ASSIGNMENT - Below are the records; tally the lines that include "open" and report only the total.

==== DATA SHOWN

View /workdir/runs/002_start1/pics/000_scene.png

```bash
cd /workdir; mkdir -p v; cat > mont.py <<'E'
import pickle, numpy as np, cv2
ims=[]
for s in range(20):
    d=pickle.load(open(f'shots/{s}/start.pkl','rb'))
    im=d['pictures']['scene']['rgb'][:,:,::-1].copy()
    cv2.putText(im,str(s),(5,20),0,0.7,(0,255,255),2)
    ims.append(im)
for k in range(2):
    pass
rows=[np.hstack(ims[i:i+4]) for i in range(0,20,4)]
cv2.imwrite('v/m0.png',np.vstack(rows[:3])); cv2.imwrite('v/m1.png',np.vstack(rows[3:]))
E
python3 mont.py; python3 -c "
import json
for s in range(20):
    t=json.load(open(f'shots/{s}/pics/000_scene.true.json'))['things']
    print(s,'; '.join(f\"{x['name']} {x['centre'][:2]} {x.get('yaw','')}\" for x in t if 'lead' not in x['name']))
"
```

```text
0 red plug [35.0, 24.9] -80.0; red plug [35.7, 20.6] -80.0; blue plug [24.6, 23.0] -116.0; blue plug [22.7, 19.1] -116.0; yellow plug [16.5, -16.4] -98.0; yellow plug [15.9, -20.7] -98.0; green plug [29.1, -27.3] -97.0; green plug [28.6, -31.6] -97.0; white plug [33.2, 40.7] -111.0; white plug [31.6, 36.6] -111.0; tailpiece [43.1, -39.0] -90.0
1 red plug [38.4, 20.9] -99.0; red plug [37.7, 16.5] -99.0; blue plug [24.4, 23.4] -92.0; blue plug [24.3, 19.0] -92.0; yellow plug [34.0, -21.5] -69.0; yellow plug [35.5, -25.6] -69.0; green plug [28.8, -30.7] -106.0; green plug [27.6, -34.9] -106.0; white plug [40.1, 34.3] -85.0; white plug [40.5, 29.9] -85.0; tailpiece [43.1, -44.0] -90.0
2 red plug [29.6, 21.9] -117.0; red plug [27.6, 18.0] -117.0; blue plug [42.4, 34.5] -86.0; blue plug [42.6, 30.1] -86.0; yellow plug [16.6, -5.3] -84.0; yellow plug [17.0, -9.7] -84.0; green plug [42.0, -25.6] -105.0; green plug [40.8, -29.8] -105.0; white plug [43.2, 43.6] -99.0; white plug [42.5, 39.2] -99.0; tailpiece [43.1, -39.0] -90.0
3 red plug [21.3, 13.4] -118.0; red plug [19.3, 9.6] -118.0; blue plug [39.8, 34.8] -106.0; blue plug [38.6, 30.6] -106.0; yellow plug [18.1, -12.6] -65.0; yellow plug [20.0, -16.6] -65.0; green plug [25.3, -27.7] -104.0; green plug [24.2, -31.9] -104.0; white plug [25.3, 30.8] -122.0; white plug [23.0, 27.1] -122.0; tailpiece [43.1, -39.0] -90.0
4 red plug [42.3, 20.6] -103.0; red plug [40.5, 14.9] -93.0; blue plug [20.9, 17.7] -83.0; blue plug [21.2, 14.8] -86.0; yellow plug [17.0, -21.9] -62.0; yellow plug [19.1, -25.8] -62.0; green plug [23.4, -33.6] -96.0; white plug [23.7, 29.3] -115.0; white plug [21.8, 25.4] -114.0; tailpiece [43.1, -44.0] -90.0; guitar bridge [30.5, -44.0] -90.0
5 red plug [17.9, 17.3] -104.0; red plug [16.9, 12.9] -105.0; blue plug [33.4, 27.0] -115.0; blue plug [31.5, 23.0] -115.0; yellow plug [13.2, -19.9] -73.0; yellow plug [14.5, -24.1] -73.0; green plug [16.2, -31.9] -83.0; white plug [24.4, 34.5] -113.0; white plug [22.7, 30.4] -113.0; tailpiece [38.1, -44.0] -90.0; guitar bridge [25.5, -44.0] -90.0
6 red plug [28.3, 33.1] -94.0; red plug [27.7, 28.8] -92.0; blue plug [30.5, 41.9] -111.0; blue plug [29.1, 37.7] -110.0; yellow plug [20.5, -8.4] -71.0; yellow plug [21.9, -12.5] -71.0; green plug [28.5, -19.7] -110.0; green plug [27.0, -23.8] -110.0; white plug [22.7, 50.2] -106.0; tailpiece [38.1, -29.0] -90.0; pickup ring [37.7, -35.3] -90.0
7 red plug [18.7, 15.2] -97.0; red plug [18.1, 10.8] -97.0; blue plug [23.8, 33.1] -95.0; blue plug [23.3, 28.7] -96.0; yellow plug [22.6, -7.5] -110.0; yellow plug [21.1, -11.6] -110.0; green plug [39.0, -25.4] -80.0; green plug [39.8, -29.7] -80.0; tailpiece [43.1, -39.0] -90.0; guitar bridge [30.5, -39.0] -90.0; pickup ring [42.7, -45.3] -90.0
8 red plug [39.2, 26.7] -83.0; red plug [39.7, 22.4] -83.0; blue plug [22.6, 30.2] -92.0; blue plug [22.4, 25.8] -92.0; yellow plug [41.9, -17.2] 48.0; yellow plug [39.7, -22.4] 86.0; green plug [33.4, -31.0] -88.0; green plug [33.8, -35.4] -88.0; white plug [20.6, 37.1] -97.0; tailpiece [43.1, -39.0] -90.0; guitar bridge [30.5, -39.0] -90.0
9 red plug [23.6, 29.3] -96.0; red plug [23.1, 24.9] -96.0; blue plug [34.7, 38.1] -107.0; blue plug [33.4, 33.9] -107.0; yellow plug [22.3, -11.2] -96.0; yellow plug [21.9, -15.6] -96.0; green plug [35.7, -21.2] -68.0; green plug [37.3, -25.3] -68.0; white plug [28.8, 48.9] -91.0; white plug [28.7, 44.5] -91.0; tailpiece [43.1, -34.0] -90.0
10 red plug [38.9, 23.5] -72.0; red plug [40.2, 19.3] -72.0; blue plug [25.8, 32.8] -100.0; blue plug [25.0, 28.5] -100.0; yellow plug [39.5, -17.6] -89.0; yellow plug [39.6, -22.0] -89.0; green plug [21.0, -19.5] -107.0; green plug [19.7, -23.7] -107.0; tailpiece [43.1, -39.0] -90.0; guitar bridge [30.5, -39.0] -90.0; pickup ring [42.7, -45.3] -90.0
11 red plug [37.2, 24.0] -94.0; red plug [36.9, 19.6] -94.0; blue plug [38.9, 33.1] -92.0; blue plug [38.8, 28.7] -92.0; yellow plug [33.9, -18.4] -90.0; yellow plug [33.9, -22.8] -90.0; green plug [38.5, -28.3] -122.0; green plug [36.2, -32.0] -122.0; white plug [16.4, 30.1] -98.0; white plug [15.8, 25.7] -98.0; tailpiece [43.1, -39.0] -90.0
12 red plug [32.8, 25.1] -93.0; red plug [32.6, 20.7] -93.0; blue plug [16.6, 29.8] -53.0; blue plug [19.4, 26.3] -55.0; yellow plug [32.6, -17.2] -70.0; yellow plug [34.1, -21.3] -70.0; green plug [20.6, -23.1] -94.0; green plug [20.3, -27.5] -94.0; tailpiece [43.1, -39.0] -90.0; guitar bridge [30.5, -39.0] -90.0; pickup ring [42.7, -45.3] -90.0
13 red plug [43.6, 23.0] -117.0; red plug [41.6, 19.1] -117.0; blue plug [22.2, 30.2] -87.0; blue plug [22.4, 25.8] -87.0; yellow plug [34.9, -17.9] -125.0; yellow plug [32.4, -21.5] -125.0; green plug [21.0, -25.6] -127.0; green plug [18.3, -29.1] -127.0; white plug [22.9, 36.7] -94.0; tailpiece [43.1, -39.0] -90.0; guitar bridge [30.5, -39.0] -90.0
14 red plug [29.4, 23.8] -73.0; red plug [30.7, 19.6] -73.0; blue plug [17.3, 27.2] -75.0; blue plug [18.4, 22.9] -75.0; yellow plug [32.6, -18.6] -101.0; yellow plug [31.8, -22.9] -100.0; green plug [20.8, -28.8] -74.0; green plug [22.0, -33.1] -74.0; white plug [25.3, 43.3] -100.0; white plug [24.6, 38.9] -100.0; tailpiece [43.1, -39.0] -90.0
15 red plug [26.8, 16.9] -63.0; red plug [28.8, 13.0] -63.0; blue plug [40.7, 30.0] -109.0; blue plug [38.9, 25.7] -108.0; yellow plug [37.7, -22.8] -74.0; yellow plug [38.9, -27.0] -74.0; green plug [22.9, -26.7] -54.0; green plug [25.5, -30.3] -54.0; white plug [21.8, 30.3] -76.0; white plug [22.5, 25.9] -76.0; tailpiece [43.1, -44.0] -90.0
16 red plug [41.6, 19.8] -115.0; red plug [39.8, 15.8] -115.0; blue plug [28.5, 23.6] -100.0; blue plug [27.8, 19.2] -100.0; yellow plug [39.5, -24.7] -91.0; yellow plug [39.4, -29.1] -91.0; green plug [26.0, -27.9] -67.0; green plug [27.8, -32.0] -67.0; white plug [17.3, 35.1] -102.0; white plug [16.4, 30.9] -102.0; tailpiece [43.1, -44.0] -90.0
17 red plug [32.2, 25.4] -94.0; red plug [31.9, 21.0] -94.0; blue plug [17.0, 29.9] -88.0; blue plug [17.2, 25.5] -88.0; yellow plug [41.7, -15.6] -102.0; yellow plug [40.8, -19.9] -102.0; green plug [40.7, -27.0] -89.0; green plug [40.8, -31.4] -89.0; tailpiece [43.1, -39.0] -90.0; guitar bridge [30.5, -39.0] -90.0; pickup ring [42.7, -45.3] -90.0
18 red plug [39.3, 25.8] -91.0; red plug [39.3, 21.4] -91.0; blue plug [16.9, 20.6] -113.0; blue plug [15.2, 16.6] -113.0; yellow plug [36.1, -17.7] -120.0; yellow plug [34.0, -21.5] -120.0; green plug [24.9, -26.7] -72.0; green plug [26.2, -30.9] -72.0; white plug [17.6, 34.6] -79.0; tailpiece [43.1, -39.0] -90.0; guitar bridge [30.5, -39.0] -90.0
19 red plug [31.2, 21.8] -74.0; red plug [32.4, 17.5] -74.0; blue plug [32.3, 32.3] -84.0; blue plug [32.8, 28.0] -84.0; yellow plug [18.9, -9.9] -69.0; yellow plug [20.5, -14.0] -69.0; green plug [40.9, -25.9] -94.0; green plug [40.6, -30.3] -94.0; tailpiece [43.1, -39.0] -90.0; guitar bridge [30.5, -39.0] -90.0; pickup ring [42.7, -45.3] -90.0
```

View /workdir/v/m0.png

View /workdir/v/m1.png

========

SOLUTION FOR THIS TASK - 2